Lung surgery was first developed to treat inflammatory lung tumors, such as those associated with tuberculosis. Therefore, the surgical terminology regarding inflammatory, infiltrating and calcified LN arose from such procedures. Recently, the number of operations for lung cancer has been increasing due to the rise in the incidence of disease as a result of the aging of the population and new developments in diagnostic imaging [1]. However, calcification of the LN, even in cases without extra capsular extension of lymph node swelling, usually occurs as a sequel to old granulomatous disease and is a possible cause of adhesion [2]. On the other hand, video-assisted thoracoscopic surgery (VATS) lobectomy has come into widespread use for the treatment of early lung cancer, with the advantages of minimal invasiveness [1], thus allowing the surgeon to treat cases in which the LN cannot be removed intraoperatively.
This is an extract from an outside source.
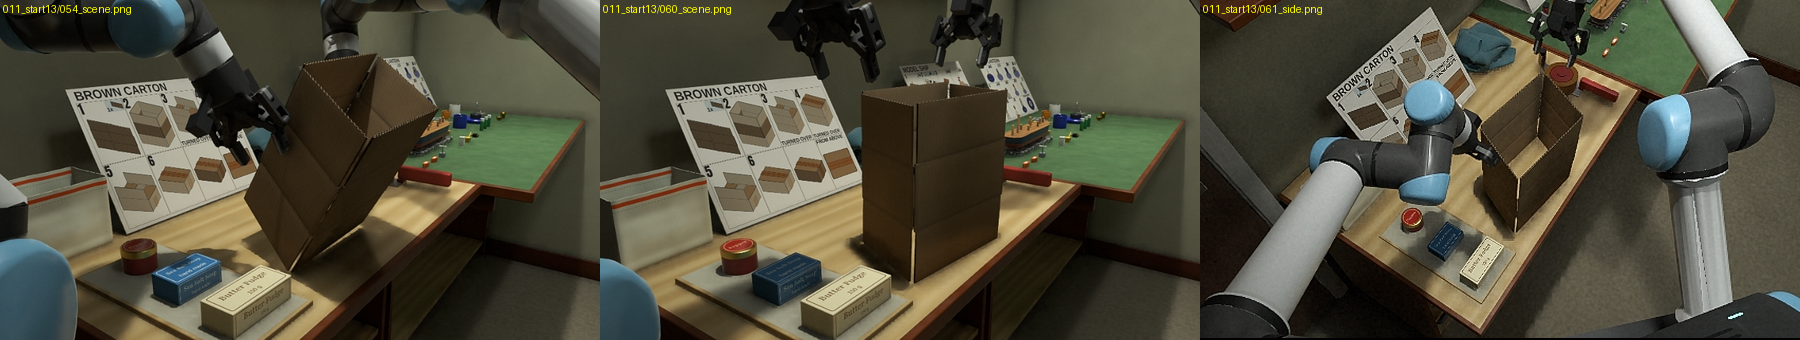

Furthermore, safety and quality are required for proper medical care. Troublingly, most LNs are located in the vicinity of the left PA [3], especially in cases of reverse A3, which is a hazardous location (Fig. 1a). To complicate matters, physicians sometimes have difficulty in estimating the potential for peeling from the PA after cutting the superior pulmonary vein. Hence, this decision to exfoliate the LN from the PA is made intraoperatively. When combining the resection of the PA, the surgeon must save the main trunk of the PA and perform a PA plasty (Fig. 1b). As a consequence, the operation is time-consuming [4]. Furthermore, histopathological analyses sometimes show the absence of cancer cells in the LN [5]. Therefore, it is critical to determine the degree of adhesion of the LN preoperatively. However, few available reports on this issue exist. The purpose of the current study was to describe the clinical factors and chest CT findings and evaluate the possibility of determining the degree of adhesion of the LN to the PA preoperatively in patients with lung cancer.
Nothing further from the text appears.